Abstract

Voluntary movement is hypothesized to rely on a limited number of muscle synergies, the recruitment of which translates task goals into effective muscle activity. In this study, we investigated how to analytically characterize the functional role of different types of muscle synergies in task performance. To this end, we recorded a comprehensive dataset of muscle activity during a variety of whole-body pointing movements. We decomposed the electromyographic (EMG) signals using a space-by-time modularity model which encompasses the main types of synergies. We then used a task decoding and information theoretic analysis to probe the role of each synergy by mapping it to specific task features. We found that the temporal and spatial aspects of the movements were encoded by different temporal and spatial muscle synergies, respectively, consistent with the intuition that there should a correspondence between major attributes of movement and major features of synergies.
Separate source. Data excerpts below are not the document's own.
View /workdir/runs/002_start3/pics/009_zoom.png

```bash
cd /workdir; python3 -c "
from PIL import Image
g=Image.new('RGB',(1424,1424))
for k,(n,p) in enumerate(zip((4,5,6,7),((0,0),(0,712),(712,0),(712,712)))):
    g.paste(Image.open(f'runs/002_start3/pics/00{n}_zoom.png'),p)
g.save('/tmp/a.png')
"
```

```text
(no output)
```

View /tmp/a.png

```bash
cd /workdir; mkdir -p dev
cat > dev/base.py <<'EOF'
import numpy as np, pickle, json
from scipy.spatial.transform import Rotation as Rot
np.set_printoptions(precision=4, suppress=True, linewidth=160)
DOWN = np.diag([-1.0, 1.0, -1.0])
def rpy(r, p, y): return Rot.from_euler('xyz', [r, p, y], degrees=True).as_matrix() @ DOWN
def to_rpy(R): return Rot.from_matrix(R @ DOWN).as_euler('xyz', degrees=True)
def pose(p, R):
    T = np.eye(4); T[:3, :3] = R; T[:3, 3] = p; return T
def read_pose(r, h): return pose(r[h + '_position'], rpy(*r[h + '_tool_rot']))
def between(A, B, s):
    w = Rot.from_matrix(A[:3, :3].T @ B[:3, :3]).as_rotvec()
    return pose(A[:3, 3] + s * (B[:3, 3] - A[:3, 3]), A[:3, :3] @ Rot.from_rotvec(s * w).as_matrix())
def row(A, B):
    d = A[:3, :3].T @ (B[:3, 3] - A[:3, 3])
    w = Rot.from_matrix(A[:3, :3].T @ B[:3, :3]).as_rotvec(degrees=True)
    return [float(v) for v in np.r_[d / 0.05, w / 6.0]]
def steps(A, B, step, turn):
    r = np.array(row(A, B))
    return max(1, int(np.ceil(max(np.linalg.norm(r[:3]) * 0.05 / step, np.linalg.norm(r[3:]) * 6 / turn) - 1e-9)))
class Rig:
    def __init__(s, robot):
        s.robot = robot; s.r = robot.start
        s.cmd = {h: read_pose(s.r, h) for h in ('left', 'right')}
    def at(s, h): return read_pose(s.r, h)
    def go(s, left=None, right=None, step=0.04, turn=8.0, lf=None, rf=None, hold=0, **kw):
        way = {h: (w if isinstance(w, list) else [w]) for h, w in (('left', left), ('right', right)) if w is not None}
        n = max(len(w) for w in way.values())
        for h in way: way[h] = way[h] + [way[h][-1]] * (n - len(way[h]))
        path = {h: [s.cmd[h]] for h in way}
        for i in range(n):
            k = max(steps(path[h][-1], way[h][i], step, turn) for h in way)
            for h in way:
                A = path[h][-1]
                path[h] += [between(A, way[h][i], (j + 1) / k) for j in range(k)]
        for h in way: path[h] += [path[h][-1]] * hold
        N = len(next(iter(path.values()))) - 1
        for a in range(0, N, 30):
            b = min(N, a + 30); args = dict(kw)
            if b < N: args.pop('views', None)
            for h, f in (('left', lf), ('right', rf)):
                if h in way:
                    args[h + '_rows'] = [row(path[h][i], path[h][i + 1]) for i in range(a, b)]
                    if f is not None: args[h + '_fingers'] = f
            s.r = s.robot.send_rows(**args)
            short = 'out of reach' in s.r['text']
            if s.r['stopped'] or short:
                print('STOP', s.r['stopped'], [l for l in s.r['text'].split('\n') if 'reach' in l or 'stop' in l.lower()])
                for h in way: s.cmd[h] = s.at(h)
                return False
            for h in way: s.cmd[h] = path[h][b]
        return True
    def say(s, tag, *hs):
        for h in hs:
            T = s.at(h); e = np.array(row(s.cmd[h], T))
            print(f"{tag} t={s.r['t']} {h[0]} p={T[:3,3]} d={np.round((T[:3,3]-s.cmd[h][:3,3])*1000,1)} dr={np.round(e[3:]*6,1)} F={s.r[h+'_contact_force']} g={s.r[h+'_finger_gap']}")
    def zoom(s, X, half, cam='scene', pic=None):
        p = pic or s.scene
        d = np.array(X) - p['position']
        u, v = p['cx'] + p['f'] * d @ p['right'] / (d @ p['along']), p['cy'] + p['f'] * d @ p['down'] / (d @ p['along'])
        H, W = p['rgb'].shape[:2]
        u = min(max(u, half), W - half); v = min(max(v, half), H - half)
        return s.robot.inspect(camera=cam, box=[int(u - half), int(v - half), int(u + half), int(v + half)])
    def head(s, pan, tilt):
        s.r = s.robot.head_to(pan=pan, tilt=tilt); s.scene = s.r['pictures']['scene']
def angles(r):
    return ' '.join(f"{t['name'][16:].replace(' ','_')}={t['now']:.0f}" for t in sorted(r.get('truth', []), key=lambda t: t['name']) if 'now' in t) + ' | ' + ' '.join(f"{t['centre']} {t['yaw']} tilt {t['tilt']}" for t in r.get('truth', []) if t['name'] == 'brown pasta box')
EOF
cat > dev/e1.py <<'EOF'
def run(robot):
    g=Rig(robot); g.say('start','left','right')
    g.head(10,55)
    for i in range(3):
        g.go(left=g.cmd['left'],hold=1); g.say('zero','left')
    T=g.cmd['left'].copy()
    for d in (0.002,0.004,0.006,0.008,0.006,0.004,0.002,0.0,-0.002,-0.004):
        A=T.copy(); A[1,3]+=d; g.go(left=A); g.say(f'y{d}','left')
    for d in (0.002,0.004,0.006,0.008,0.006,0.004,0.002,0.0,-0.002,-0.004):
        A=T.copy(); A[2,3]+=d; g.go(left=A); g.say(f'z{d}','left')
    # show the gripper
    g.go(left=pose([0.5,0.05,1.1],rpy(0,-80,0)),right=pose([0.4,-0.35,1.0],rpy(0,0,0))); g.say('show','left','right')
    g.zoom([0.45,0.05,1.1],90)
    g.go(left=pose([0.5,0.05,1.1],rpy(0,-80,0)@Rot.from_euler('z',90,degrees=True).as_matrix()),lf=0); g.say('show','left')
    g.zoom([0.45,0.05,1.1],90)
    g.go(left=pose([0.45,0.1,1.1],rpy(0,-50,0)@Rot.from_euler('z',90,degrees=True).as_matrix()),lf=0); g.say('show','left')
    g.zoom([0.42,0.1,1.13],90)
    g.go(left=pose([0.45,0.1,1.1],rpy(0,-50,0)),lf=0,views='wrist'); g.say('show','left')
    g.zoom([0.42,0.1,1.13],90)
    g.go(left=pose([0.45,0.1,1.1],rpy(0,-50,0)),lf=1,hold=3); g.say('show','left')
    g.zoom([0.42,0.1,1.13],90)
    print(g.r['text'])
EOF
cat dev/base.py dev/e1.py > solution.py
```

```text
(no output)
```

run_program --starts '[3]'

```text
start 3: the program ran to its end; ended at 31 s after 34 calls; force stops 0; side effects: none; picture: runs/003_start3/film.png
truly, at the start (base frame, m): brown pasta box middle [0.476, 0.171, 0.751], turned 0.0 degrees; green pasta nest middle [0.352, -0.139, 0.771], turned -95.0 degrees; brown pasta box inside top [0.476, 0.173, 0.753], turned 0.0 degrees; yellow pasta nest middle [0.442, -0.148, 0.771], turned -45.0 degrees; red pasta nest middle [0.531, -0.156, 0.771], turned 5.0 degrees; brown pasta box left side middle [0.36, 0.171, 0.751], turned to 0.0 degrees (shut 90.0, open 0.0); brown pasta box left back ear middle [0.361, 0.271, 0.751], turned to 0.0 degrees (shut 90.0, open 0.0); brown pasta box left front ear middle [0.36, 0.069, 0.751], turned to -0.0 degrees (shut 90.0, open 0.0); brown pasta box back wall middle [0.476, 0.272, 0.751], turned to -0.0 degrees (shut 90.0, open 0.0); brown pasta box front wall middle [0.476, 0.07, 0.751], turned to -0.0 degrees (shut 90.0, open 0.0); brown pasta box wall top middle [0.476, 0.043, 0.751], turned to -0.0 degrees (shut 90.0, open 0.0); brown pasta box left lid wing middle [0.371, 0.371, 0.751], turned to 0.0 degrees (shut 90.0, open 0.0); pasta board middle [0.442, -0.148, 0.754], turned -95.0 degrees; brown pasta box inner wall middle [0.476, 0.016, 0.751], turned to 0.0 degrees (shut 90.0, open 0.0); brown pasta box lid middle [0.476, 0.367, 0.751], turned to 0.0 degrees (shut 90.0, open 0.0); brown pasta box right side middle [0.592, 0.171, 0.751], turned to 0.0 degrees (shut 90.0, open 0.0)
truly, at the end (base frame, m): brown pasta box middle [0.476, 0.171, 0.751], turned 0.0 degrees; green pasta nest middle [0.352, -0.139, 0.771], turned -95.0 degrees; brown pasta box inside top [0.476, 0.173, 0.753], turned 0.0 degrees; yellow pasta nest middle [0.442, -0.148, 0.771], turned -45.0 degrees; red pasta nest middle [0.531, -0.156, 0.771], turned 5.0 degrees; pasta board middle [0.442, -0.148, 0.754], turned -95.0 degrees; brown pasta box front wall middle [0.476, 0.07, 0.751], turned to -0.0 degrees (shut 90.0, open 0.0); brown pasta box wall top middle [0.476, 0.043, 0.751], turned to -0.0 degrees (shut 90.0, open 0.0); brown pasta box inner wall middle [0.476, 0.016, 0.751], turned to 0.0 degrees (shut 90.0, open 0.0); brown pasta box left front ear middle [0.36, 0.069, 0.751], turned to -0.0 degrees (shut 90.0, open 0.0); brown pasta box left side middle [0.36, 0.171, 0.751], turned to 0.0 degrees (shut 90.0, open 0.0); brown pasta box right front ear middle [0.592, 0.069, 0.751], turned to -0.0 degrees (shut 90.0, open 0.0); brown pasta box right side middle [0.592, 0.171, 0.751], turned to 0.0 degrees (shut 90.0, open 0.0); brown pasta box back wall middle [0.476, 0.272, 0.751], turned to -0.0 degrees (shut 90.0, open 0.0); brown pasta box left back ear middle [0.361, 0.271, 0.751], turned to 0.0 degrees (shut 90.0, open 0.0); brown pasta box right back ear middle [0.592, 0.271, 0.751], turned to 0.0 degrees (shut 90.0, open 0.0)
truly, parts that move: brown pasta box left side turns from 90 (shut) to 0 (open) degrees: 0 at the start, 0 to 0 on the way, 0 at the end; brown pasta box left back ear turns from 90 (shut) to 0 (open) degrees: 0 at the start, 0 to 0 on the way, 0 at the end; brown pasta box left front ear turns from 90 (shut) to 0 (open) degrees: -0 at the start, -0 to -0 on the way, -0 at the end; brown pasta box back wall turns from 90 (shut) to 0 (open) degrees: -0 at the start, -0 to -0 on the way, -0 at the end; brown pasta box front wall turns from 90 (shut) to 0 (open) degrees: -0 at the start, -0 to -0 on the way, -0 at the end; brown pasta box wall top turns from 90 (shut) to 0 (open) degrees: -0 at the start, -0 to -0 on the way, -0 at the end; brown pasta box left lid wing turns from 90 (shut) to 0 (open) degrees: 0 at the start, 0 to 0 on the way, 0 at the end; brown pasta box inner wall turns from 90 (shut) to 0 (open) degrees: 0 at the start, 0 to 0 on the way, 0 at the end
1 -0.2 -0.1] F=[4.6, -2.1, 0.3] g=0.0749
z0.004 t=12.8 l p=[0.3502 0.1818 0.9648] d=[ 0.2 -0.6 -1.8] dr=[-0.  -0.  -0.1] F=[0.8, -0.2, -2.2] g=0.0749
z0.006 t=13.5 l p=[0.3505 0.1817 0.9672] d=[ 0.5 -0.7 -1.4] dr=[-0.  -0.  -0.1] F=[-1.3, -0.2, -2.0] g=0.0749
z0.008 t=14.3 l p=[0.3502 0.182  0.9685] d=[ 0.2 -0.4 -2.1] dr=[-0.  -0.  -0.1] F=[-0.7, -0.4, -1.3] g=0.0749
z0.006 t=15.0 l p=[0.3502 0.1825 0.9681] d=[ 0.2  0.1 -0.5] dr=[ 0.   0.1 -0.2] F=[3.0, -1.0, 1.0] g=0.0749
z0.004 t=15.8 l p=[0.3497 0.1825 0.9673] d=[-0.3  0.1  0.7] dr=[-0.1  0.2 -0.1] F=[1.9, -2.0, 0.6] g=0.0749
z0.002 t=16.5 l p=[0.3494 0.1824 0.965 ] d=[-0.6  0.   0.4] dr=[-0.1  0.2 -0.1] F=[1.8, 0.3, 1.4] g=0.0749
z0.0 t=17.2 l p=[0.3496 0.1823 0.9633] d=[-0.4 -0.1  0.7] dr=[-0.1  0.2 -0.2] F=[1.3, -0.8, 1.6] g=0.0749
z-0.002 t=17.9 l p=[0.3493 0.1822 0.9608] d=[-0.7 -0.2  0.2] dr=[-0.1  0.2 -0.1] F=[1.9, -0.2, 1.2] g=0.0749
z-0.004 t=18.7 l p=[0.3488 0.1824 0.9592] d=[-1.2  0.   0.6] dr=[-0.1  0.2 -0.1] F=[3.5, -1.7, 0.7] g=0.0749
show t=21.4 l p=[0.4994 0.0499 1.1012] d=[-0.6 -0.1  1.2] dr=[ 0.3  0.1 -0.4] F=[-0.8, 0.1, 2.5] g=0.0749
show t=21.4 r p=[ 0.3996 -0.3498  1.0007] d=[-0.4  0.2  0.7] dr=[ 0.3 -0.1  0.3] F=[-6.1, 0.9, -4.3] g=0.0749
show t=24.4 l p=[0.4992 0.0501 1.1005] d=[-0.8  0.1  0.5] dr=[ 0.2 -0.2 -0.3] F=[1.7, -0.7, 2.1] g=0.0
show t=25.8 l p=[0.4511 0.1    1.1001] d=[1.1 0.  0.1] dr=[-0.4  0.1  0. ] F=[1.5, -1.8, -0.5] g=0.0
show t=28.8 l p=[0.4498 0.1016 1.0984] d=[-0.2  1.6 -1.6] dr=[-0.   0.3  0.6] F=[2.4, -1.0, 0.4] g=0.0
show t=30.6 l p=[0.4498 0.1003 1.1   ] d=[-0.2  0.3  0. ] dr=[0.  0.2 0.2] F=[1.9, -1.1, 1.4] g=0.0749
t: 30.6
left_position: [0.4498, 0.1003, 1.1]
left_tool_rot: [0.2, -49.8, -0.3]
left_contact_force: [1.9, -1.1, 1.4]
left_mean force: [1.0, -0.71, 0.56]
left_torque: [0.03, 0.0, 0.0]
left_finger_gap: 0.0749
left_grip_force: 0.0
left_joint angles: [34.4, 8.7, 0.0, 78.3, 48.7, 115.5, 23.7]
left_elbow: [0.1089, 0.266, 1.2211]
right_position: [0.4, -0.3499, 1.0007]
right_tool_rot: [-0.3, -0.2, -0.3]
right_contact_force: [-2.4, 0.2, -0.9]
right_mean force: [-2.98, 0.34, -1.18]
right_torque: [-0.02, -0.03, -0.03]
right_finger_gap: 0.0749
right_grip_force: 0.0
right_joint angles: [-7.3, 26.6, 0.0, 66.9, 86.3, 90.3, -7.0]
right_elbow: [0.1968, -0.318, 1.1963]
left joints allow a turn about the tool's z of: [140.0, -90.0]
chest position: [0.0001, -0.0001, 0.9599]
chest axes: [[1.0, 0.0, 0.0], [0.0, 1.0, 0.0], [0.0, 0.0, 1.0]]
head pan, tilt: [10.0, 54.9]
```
This approach led to the development of a novel computational method for comparing muscle synergies from different participants according to their functional role. This functional similarity analysis yielded a small set of temporal and spatial synergies that describes the main features of whole-body reaching movements.

Highlights

  • Human motor control has been hypothesized to rely on a limited set of building blocks, termed muscle synergies, motor primitives or more generically modules[1,2,3,4,5,6,7]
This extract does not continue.